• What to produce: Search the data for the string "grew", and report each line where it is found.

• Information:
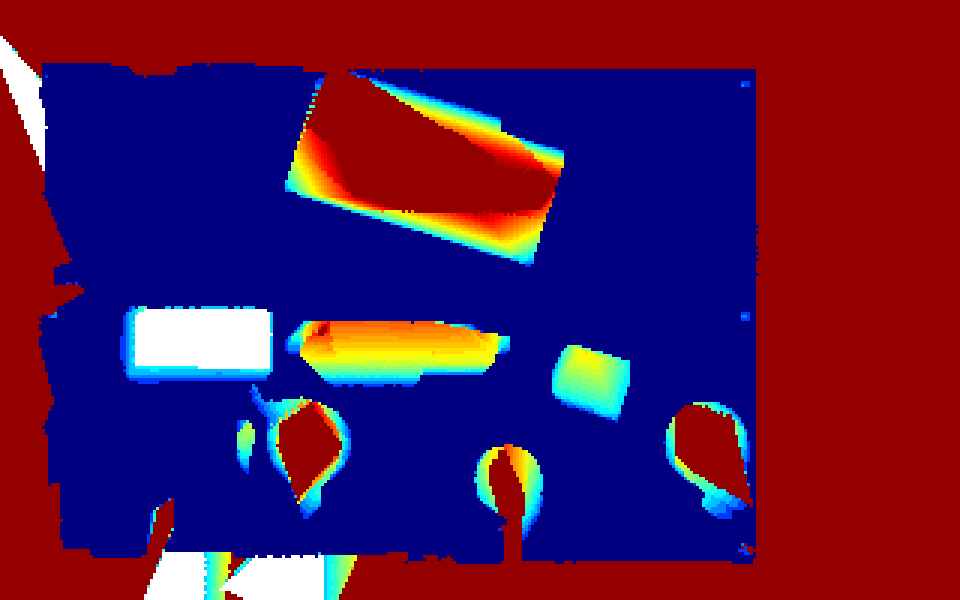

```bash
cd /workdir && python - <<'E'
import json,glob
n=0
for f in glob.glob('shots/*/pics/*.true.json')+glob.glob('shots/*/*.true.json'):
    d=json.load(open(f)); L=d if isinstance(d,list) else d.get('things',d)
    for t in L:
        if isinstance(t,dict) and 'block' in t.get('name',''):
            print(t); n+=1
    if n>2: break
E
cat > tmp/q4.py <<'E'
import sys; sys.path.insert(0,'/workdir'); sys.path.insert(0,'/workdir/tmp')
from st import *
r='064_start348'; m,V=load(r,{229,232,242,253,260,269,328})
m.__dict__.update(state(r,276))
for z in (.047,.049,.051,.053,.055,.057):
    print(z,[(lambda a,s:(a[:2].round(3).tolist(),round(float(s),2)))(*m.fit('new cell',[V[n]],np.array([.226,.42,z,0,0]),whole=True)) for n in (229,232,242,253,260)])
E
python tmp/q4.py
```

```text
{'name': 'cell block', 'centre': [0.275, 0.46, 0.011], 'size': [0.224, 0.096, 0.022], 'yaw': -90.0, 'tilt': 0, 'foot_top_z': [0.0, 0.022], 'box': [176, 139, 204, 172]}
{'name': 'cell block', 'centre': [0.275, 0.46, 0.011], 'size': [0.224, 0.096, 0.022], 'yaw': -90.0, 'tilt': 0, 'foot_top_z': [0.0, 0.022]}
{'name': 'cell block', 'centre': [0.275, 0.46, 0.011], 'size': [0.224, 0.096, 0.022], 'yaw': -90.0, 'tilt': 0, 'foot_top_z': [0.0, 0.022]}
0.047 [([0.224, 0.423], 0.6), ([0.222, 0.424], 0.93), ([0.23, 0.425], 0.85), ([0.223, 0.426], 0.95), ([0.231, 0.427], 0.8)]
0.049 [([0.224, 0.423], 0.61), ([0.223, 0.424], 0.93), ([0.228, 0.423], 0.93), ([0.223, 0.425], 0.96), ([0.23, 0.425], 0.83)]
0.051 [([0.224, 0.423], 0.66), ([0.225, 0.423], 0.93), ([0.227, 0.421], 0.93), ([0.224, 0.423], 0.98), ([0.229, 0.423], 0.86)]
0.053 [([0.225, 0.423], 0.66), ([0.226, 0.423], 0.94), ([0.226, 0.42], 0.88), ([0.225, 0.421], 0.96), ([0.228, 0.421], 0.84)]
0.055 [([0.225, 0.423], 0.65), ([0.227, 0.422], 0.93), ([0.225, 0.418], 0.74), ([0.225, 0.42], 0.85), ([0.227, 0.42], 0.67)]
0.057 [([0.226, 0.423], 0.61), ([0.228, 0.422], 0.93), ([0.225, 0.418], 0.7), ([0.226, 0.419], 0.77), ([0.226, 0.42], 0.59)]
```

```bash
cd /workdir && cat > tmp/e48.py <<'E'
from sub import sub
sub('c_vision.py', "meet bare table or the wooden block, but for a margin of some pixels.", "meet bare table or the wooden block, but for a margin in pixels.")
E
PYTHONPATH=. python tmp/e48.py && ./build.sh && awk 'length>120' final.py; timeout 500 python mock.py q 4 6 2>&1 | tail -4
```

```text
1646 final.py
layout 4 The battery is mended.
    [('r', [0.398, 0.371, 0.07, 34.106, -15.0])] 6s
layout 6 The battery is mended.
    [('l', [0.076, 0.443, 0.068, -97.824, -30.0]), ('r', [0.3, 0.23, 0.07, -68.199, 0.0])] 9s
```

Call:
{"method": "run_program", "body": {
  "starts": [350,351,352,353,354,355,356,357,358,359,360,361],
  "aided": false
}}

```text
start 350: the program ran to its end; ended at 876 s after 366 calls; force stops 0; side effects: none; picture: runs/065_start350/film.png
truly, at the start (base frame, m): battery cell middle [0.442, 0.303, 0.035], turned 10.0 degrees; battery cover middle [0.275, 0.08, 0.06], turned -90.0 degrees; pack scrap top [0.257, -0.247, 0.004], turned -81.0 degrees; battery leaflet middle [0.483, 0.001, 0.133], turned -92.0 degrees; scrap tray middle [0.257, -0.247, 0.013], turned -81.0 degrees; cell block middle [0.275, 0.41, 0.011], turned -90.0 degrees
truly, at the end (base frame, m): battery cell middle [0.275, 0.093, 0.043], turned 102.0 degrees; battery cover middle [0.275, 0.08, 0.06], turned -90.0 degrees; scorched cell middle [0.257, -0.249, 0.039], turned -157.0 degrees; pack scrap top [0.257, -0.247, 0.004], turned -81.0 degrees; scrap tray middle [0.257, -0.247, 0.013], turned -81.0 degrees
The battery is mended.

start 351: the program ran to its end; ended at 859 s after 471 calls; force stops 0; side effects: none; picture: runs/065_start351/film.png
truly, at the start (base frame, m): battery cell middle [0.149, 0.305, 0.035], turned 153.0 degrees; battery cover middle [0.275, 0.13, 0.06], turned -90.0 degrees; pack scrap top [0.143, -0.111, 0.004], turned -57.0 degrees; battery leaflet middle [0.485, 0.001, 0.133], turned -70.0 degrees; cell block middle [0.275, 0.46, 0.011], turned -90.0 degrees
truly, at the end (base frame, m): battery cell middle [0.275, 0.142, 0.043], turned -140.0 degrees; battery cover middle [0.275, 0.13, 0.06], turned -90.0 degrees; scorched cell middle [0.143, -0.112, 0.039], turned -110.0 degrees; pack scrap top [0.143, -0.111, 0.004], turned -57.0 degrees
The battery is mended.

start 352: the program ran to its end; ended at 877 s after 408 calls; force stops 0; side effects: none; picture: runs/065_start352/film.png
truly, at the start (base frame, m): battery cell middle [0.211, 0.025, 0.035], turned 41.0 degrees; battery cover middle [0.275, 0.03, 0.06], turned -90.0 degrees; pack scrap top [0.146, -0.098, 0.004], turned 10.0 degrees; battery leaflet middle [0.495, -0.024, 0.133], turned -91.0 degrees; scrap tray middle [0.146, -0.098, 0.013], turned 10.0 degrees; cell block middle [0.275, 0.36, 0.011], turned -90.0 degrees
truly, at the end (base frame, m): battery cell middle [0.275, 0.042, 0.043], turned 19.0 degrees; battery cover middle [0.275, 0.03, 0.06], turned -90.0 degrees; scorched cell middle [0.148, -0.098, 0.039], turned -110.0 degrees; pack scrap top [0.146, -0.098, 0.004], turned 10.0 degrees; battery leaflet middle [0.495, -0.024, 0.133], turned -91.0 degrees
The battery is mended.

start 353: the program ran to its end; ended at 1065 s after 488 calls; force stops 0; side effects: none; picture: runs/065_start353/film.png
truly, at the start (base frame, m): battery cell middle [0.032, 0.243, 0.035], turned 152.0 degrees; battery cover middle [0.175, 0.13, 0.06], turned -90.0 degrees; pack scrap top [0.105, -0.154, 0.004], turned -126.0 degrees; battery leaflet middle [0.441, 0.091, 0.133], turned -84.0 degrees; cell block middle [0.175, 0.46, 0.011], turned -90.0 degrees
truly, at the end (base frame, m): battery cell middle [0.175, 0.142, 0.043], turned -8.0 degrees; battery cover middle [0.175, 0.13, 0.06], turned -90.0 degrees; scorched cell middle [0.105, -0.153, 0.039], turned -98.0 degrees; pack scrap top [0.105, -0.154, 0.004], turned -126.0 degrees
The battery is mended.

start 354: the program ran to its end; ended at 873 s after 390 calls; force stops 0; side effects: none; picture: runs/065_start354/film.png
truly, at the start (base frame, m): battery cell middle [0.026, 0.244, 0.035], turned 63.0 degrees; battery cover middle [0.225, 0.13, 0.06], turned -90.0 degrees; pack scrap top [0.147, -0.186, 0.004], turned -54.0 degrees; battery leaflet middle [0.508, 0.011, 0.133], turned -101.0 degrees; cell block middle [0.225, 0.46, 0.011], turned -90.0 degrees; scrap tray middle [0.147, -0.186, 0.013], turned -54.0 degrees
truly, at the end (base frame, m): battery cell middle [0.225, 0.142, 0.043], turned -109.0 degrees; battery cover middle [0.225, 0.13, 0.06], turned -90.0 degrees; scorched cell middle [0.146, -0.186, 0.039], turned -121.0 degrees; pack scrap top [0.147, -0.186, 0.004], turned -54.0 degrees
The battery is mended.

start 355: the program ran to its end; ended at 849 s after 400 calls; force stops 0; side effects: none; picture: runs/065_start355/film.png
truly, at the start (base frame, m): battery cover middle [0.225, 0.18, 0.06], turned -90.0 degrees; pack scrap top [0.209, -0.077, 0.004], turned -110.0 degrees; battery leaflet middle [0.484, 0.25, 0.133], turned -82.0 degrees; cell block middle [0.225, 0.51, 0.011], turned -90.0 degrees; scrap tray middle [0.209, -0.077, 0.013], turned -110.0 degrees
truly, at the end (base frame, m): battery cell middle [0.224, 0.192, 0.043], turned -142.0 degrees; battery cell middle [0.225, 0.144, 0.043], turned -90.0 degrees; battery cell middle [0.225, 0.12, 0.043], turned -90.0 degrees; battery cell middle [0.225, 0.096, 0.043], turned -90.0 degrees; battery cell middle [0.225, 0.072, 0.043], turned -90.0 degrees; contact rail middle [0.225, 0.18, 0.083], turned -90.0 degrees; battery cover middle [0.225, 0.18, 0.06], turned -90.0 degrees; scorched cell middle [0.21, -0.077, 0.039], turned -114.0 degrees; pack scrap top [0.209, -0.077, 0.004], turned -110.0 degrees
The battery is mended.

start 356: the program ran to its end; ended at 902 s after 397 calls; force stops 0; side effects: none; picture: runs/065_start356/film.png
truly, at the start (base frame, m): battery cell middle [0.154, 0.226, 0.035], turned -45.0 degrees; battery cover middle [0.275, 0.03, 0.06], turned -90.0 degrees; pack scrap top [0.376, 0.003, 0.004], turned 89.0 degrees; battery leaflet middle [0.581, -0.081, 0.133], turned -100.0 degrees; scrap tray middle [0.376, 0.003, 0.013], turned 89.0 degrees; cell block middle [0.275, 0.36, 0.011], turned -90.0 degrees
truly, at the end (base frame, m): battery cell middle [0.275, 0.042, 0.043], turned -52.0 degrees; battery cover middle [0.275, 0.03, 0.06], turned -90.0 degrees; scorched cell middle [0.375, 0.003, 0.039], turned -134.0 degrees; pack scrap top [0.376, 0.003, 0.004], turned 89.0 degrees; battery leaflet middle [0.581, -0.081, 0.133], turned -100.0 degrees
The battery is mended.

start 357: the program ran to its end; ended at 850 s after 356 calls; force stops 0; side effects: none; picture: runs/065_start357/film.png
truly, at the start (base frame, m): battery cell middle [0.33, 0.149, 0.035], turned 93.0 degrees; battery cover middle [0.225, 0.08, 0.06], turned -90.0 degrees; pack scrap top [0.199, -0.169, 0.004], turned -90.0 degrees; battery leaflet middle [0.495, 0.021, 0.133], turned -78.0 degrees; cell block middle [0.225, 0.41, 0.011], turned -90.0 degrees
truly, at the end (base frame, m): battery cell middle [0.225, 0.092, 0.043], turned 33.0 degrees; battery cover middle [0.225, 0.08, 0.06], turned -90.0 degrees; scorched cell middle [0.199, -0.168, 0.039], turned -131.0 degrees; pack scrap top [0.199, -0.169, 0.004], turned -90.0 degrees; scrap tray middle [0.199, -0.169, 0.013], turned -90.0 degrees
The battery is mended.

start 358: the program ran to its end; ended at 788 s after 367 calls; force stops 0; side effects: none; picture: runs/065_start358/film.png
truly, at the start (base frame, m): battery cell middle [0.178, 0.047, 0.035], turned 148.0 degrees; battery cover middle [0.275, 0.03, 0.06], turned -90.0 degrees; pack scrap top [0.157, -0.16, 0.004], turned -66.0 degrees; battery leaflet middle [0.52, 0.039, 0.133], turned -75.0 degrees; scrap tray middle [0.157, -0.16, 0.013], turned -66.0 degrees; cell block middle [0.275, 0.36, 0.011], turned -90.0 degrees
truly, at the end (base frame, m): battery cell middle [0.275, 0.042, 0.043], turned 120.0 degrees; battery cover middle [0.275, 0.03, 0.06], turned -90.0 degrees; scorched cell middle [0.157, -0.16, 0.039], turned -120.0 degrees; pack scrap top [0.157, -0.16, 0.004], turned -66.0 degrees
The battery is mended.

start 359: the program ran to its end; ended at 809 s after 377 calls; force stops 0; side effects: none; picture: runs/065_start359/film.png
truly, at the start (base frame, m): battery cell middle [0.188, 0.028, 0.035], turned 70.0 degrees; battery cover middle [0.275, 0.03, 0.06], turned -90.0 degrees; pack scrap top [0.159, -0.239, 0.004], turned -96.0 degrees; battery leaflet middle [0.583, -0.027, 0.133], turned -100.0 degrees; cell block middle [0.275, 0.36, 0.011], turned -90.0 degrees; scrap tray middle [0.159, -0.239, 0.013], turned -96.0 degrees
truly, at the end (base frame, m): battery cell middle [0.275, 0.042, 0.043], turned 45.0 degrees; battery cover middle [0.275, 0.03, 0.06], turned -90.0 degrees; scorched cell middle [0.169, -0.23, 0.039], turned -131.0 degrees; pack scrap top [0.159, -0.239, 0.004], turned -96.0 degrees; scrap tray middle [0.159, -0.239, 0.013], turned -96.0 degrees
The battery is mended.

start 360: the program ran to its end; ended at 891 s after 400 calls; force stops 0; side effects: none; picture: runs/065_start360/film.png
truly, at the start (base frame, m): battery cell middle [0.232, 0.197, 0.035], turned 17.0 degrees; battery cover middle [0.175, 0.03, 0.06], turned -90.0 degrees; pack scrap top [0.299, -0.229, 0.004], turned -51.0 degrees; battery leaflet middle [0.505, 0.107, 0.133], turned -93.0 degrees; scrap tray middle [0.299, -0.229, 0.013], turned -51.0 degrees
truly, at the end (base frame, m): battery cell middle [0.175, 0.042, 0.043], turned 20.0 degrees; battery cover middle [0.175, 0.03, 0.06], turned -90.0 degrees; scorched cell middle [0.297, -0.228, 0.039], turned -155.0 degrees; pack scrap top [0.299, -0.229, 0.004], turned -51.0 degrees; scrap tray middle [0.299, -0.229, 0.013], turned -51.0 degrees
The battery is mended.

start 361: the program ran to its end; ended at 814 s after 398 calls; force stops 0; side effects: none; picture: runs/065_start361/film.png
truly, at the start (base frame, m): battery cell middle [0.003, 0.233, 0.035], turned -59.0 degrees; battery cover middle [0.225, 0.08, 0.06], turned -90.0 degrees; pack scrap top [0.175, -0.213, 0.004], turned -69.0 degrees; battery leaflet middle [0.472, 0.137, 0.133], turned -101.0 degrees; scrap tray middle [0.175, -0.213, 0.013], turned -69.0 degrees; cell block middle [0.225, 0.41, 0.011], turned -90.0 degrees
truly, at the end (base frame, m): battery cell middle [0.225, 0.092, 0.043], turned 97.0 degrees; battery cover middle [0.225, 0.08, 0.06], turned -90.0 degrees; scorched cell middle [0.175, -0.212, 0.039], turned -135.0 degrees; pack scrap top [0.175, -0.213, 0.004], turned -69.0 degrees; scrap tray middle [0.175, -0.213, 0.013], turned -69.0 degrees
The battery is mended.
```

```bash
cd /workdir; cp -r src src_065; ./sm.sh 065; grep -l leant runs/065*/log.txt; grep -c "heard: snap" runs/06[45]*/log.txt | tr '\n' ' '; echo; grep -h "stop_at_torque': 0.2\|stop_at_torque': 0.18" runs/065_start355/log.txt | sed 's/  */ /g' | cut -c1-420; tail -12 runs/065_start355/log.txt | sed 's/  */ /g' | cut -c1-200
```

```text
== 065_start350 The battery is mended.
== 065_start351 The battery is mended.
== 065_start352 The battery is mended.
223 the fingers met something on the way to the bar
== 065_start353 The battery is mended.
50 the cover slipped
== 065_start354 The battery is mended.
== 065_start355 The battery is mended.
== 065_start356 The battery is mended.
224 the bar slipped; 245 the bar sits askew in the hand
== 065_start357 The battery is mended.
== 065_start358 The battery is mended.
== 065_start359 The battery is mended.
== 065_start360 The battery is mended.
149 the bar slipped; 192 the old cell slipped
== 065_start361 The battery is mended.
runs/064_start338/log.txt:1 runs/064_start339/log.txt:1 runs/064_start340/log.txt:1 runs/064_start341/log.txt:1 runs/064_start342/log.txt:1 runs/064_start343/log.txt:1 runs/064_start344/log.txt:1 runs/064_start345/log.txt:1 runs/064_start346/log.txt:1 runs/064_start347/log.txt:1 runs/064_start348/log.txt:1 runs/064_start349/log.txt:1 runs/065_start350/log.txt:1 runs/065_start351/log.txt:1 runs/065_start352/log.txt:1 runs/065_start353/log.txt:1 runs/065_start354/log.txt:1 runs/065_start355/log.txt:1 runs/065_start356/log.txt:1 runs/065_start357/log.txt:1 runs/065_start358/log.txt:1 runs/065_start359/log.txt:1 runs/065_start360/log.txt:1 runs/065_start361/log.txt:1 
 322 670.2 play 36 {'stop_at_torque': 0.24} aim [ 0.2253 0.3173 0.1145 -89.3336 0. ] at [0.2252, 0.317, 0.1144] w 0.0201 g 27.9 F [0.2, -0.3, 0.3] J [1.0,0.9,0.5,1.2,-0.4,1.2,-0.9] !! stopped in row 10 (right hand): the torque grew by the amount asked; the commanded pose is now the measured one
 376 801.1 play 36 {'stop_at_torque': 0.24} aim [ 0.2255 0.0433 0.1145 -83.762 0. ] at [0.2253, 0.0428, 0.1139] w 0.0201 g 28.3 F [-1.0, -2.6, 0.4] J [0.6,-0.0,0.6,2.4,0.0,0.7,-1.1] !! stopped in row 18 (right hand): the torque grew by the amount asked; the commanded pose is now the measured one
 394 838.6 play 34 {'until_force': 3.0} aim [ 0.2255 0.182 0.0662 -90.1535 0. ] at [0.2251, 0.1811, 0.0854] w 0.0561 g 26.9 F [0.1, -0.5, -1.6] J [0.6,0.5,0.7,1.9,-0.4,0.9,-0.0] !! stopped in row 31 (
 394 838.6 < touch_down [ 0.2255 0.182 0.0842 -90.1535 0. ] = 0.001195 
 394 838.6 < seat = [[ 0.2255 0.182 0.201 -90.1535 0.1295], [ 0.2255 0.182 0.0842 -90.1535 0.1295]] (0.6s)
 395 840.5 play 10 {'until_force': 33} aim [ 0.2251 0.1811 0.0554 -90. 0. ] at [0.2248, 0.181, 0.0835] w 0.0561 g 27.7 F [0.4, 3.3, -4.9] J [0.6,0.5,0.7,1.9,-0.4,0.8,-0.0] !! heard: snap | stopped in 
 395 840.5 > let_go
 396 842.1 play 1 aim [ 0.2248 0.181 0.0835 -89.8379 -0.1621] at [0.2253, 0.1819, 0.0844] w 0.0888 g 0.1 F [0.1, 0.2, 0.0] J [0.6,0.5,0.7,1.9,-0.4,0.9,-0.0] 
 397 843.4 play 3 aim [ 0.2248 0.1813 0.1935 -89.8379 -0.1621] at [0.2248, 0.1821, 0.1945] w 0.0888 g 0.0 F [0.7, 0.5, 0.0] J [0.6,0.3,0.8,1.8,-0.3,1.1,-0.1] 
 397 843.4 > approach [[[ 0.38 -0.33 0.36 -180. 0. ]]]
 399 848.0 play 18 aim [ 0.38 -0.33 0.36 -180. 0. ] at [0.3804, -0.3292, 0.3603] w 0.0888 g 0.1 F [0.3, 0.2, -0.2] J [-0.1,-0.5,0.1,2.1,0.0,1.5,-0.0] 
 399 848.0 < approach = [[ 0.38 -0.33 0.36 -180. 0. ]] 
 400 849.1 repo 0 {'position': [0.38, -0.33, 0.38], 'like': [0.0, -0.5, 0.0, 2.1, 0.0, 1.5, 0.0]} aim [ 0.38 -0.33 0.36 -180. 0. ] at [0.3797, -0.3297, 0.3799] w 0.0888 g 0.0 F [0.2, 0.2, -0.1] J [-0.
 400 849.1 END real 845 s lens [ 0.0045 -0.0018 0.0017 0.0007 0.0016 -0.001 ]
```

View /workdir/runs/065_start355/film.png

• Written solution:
 322 670.2 play 36 {'stop_at_torque': 0.24} aim [ 0.2253 0.3173 0.1145 -89.3336 0. ] at [0.2252, 0.317, 0.1144] w 0.0201 g 27.9 F [0.2, -0.3, 0.3] J [1.0,0.9,0.5,1.2,-0.4,1.2,-0.9] !! stopped in row 10 (right hand): the torque grew by the amount asked; the commanded pose is now the measured one
 376 801.1 play 36 {'stop_at_torque': 0.24} aim [ 0.2255 0.0433 0.1145 -83.762 0. ] at [0.2253, 0.0428, 0.1139] w 0.0201 g 28.3 F [-1.0, -2.6, 0.4] J [0.6,-0.0,0.6,2.4,0.0,0.7,-1.1] !! stopped in row 18 (right hand): the torque grew by the amount asked; the commanded pose is now the measured one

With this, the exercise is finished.